Call me old fashioned, but I think that each person has control over their sexual destinies. It's easy for me to preach "self control" when I am not the one in the situation, but it's also a conscious choice. I can choose to fornicate with someone, or choose not to. I can choose to use a condom, or choose not to. Granted, there are situations of sexual acts of violence, where there is no choice on one partner's behalf. In those cases, nobody should be forced to carry an unwanted pregnancy to term. But I do believe in the concept of "manning up." If you take the risk to have sex and the result is pregnancy, then it is your responsibility to step up and support the child financially, even if you are not ready to commit to it emotionally. If I were straight, I would be even pickier than I am as a gay man, with who I'd have sex with.....

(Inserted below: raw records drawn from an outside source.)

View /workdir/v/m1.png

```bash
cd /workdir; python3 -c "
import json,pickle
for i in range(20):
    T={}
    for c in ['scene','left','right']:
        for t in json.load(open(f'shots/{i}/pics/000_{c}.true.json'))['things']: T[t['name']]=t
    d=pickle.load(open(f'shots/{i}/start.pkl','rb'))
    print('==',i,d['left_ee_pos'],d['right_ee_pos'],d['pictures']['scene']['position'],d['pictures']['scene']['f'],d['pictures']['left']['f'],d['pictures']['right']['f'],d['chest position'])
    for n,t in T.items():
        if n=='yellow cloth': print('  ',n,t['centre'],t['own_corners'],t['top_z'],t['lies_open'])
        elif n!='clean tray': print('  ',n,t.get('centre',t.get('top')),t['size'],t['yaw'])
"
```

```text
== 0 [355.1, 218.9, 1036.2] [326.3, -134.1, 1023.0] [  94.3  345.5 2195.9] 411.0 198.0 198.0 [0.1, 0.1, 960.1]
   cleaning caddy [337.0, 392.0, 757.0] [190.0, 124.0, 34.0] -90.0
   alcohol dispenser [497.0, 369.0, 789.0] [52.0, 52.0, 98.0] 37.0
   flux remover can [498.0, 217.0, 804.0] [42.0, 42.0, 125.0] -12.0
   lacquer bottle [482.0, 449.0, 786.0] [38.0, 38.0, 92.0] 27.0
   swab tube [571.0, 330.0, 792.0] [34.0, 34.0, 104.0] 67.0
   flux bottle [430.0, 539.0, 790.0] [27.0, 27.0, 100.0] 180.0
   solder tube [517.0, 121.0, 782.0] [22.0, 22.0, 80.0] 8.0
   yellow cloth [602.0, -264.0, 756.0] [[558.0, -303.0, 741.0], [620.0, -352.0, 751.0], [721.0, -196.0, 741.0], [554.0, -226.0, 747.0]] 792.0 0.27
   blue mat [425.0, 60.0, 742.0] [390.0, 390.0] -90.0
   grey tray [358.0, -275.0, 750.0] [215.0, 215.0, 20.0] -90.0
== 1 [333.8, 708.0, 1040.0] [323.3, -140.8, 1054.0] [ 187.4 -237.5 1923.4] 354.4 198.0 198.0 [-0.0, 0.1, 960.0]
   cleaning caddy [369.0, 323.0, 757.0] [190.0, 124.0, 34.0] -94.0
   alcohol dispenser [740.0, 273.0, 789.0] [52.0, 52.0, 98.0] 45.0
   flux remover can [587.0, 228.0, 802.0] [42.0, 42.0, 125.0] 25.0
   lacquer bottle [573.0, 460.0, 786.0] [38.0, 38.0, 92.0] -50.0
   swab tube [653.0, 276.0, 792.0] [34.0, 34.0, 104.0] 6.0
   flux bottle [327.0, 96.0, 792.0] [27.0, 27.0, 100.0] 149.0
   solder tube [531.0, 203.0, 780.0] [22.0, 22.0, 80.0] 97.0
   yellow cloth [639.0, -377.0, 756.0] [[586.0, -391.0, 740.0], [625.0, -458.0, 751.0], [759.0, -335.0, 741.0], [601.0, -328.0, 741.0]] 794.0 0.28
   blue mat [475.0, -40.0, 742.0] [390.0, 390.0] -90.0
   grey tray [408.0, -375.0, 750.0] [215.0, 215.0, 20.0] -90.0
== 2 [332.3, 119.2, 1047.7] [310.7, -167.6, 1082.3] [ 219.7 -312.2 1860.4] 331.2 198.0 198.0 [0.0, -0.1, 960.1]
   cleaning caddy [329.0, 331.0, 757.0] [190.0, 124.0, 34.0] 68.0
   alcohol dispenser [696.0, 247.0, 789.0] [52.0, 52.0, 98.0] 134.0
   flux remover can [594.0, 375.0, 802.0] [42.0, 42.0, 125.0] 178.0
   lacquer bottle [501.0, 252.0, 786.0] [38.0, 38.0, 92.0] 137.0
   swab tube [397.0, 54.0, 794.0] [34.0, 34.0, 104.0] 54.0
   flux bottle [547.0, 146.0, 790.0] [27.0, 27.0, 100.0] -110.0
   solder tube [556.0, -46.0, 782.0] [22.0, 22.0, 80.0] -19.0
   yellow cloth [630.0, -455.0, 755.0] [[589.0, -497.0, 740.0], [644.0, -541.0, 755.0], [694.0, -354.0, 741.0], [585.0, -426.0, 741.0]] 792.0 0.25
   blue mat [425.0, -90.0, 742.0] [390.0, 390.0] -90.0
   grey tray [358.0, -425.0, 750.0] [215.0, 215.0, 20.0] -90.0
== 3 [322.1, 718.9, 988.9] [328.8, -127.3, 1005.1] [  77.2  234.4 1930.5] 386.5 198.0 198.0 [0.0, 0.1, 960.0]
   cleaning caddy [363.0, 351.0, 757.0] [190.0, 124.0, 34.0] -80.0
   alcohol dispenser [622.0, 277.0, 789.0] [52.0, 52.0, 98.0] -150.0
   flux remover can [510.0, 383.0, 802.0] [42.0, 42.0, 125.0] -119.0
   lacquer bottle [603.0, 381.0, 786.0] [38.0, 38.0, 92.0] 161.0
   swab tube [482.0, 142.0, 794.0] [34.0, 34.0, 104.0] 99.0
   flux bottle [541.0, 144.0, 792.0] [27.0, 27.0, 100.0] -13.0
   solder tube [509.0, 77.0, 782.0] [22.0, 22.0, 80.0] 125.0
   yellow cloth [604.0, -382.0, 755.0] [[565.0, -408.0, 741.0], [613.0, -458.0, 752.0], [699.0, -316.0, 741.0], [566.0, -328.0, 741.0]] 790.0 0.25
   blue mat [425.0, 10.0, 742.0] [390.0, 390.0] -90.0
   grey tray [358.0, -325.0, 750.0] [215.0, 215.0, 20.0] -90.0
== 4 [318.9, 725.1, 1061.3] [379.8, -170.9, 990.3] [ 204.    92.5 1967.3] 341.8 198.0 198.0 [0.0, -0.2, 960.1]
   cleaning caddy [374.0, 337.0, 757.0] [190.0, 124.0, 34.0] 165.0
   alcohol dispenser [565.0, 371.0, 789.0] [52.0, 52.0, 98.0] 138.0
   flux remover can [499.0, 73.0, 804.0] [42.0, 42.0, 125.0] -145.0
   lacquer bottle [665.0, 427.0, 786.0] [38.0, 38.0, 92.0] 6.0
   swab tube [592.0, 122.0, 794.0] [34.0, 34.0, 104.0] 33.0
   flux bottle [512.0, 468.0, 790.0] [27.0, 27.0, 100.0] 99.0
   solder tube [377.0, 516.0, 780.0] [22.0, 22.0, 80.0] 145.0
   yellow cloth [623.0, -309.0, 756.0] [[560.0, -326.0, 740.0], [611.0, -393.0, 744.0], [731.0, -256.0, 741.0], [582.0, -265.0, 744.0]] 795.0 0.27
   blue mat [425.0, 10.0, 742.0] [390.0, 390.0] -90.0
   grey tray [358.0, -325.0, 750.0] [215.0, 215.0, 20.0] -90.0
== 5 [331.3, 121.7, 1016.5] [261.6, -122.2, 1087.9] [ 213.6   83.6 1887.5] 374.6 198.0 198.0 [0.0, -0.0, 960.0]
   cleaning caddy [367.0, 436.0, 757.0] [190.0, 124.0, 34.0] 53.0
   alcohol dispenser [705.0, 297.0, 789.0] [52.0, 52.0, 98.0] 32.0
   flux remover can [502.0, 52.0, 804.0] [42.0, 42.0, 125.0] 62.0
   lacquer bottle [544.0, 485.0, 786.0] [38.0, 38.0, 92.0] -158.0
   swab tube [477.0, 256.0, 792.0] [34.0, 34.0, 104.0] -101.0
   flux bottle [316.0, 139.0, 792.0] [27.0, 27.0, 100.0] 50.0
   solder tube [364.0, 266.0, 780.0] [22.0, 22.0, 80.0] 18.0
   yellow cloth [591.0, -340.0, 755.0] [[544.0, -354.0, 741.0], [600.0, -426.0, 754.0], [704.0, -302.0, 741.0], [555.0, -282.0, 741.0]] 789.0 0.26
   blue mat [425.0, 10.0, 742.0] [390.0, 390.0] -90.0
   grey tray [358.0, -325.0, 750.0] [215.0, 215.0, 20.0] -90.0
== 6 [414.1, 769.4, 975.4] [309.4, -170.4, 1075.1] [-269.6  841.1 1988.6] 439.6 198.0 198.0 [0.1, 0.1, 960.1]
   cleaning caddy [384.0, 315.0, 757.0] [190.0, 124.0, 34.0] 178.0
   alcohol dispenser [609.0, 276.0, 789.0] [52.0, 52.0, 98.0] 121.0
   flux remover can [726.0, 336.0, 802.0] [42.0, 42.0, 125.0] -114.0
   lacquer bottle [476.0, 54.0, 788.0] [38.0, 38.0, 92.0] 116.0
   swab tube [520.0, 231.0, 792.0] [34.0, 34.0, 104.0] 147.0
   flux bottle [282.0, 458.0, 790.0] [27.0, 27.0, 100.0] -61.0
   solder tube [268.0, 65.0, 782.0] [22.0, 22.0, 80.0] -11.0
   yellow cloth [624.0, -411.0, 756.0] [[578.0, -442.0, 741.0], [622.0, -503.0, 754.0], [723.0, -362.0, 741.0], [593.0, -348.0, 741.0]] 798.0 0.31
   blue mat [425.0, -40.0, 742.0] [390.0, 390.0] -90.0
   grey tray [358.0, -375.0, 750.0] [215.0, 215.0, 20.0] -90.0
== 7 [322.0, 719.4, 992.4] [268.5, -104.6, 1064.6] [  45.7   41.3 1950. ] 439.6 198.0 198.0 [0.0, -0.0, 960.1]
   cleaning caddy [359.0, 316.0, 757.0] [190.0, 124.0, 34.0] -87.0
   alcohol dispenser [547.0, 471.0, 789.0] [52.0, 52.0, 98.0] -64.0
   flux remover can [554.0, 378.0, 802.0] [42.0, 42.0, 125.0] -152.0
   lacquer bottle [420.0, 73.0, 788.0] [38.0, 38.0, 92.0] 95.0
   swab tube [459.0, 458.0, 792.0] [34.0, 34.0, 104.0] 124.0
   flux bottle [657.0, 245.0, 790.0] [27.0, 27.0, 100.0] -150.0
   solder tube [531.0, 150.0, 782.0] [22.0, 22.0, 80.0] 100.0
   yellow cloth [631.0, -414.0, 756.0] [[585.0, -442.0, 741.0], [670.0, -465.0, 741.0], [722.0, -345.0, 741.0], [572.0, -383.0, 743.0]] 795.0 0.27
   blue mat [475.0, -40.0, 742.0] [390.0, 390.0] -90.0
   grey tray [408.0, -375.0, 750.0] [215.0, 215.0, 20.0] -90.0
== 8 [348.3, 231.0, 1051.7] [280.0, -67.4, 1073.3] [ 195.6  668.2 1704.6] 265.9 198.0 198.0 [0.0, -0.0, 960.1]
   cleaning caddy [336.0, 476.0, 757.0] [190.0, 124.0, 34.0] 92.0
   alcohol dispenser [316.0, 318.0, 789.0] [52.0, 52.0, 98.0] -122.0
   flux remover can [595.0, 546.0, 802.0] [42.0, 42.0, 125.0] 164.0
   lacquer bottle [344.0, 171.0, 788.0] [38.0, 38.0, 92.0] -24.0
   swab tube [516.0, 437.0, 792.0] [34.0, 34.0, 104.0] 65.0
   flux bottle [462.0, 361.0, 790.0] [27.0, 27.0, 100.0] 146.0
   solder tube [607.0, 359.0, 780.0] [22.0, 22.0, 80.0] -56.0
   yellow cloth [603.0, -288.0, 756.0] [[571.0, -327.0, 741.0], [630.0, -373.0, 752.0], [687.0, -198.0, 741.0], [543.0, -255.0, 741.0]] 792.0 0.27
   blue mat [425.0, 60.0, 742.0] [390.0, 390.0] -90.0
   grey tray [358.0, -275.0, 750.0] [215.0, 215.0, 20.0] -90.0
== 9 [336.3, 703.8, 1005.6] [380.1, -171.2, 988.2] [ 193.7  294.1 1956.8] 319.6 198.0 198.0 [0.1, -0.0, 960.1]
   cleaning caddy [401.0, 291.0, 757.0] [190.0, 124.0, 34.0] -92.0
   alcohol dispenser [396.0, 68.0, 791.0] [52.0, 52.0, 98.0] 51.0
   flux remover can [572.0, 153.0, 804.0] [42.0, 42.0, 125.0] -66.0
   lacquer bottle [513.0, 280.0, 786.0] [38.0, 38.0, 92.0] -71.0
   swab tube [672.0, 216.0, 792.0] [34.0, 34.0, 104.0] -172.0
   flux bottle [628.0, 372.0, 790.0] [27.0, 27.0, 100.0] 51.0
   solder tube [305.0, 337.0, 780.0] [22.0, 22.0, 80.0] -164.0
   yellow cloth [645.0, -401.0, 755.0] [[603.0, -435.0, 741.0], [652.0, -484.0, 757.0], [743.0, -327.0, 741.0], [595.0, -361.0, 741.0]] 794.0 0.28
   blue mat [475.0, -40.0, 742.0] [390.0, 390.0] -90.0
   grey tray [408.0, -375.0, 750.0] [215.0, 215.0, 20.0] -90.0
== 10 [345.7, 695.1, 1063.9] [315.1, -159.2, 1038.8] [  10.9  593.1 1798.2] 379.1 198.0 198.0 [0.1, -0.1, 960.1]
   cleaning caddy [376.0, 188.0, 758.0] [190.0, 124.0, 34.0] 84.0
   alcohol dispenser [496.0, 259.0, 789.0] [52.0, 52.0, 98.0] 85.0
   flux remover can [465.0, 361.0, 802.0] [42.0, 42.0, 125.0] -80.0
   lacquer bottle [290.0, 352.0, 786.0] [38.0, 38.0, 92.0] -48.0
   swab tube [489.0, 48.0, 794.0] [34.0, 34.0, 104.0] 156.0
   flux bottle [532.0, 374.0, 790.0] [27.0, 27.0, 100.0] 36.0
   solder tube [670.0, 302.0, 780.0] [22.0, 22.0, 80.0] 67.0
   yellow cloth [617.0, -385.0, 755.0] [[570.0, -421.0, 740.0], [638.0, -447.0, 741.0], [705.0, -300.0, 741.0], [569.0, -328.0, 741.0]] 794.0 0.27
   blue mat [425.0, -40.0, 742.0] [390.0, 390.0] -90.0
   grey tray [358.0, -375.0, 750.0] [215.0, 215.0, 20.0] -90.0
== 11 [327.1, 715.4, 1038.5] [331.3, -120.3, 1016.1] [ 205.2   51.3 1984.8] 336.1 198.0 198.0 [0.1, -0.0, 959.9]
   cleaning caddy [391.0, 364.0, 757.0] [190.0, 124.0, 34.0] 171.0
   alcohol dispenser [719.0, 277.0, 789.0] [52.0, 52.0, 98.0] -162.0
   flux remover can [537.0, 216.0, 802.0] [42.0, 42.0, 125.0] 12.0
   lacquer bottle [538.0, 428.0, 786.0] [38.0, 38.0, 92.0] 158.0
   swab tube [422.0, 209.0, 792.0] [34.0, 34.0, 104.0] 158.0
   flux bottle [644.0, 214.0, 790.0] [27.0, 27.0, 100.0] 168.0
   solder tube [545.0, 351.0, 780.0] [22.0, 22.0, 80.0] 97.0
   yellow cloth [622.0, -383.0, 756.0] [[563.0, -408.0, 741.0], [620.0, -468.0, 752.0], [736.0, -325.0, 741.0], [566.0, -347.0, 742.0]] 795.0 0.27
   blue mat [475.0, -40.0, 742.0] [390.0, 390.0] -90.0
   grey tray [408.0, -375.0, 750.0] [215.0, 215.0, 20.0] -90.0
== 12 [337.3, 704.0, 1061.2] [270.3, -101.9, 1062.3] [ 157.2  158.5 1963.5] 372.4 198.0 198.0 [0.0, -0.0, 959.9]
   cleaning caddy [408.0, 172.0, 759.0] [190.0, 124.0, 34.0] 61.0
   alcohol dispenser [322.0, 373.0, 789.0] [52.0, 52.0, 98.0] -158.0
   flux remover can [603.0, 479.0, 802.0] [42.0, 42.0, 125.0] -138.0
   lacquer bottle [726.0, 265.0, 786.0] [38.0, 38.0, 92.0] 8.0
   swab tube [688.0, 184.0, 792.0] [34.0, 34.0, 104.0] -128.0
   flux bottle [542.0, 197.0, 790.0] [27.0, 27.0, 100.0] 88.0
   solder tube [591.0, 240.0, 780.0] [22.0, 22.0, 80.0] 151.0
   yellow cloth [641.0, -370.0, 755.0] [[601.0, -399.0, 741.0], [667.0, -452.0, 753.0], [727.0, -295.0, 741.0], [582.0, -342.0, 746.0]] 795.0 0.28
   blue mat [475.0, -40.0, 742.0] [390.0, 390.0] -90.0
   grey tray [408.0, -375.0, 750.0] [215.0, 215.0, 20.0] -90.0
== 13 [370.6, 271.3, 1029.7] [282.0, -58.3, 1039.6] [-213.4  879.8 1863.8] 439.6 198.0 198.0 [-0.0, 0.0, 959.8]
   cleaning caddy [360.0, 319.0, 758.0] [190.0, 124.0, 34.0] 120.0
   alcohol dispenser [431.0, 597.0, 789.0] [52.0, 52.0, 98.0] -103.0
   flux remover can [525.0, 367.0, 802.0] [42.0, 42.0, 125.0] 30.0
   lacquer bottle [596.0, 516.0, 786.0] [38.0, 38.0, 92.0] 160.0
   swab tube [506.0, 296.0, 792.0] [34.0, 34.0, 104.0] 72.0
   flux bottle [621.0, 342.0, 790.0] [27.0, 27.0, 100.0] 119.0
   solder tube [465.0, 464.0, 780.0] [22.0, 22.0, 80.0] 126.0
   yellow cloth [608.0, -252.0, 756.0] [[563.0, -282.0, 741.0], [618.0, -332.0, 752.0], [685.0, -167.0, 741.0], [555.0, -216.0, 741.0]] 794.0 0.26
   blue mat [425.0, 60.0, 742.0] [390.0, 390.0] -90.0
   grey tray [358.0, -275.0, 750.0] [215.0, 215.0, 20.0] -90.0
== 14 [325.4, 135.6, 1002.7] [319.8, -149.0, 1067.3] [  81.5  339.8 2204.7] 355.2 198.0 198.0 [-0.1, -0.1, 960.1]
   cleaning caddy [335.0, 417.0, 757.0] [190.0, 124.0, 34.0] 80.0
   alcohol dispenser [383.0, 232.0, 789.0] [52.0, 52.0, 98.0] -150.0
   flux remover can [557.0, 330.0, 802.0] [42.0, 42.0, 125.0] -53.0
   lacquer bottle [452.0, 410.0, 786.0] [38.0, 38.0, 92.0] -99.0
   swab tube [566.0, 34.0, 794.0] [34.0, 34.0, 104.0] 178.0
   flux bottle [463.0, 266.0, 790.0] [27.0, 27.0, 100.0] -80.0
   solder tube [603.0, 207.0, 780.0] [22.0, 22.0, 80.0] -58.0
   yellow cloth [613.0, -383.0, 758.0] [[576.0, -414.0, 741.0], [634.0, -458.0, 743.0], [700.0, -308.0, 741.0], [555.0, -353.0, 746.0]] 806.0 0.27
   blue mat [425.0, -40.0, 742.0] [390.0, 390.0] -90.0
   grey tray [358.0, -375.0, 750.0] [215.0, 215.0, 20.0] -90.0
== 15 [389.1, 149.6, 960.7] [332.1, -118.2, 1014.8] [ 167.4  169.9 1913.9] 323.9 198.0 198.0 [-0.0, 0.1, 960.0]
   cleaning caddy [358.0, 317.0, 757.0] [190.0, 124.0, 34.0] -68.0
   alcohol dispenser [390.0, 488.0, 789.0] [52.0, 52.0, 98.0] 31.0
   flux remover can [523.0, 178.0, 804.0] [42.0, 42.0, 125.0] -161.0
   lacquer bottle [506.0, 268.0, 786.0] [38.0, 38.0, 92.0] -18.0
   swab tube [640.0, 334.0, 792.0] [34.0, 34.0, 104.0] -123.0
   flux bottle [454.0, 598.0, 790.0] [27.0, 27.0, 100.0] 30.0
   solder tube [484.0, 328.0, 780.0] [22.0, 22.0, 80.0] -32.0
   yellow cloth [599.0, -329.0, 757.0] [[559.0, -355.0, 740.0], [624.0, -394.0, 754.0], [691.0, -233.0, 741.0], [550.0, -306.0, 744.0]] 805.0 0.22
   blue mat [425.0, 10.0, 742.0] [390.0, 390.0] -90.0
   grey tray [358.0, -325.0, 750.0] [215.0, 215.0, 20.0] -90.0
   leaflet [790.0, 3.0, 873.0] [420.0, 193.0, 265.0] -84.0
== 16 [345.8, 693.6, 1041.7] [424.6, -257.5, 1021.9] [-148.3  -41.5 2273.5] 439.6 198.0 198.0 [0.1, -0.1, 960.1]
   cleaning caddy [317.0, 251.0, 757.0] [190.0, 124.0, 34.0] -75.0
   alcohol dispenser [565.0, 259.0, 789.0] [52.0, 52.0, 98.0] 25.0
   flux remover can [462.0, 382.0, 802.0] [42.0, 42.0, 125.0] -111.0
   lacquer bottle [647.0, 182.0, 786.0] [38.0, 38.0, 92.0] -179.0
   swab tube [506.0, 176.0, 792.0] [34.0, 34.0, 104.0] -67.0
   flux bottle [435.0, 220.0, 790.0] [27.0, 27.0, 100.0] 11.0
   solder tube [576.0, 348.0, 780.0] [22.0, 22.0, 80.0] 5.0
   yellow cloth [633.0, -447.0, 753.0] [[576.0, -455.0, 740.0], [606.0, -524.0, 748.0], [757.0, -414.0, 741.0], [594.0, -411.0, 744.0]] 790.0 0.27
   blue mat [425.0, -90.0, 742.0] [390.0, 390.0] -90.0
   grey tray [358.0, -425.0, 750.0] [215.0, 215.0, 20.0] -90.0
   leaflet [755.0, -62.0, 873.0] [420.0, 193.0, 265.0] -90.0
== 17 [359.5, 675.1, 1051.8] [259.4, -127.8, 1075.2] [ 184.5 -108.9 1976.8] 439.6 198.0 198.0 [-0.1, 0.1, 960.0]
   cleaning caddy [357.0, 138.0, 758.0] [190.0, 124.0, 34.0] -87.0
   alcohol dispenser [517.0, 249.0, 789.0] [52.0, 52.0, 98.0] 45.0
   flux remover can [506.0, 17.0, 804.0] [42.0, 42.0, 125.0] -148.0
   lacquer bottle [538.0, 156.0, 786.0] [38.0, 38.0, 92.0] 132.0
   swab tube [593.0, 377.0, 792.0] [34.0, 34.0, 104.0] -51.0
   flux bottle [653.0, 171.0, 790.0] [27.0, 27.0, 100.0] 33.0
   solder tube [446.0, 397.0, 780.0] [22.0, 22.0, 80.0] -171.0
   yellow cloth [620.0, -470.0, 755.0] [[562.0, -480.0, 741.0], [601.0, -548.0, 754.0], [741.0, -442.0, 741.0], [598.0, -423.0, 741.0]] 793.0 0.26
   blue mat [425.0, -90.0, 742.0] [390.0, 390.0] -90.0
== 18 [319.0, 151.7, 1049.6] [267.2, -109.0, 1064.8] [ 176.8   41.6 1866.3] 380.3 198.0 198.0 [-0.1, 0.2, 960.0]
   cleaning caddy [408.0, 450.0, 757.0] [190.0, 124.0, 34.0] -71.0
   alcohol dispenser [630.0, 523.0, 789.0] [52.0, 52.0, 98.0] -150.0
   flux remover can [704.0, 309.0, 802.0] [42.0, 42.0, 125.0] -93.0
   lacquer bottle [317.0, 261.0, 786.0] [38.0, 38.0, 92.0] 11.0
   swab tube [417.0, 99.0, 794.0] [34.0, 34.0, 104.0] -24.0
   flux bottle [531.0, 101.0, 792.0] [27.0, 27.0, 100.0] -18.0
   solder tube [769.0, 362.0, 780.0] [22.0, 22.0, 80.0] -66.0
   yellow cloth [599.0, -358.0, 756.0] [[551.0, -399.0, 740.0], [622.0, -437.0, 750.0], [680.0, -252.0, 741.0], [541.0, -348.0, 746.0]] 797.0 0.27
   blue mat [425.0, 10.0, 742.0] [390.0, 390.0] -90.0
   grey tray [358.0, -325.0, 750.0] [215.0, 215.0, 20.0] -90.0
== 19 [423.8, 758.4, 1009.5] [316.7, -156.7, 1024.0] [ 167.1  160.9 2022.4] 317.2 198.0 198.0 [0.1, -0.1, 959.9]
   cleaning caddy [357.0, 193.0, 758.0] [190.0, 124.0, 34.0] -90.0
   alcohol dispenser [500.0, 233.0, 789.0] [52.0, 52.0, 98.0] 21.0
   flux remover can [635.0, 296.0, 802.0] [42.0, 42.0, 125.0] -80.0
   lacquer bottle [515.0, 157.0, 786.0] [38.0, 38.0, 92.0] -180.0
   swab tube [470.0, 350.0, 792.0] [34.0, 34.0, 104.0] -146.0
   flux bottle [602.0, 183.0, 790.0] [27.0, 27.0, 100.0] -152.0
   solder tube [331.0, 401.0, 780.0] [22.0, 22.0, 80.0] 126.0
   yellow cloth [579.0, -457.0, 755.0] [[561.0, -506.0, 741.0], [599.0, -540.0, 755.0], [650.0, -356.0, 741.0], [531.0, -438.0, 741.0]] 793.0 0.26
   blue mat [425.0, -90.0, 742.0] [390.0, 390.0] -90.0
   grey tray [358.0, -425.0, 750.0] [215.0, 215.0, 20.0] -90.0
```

Thanks, my friend, for bringing this subject up. You made me think tonight...:D
 
I laughed.

Of course a man should pay child support if he fathers a child. He was willing to gamble.

You don't get to take back your bet in a real poker game if you legitimately lose.
 
If you can give away your children at no cost, then one parent should have the right not to be involved AT NO COST (provided that was the position prior to the birth).

You can't always give away your child at no cost, nor should there be carte blanche for a man to help with procreation without sharing responsibility for that action. If you can't care for a child don't have it - that hatchet swings both ways at both parties at all times. It's sad that people seem to think child support is "free money"; it's equally sad when some people use it as such, and they, just like deadbeat sperm donors(we'll not call them fathers, because if they were child support would be "dad helping to raise his seed"), should be punished.

If that one woman decides to have a child on her own... that's an entirely different story, done in a totally different way. I'm just talking about guys that wanna get laid and end up fathering a kid and don't want to be responsible.
 
"It's not fair! Wah-wah-wah!" When men can carry the child, too, then it will be fair.

As it is, you stick your dick in a cooch and you're taking a chance on creating a child. Your let your sperm out, you no longer have rights over it; the woman hasn't let the egg out, she still has rights over it, whether to have it removed or carry it to term.

People keep harping on women having a "get out of jail free" card with abortion. But I can assure you that in all but the most extraordinarily depraved cases, the decision to have an abortion is not only incredibly difficult, but it will haunt you for the rest of your life. It is not something women do lightly, so just put that out of your mind. Neither is giving a child up for adoption. No man has any right to say what a woman should or shouldn't do, because he doesn't have that choice to make, he doesn't get to carry the child, he doesn't have to go through the pain and hormonal changes and the post-partum depression, and so he doesn't get to abort the child or give the child up.

The man only has to ejaculate, and so he only gets to take responsibility for his half of the conception... and if that conception goes through, he should help bring that child up. That is as fair as life gets.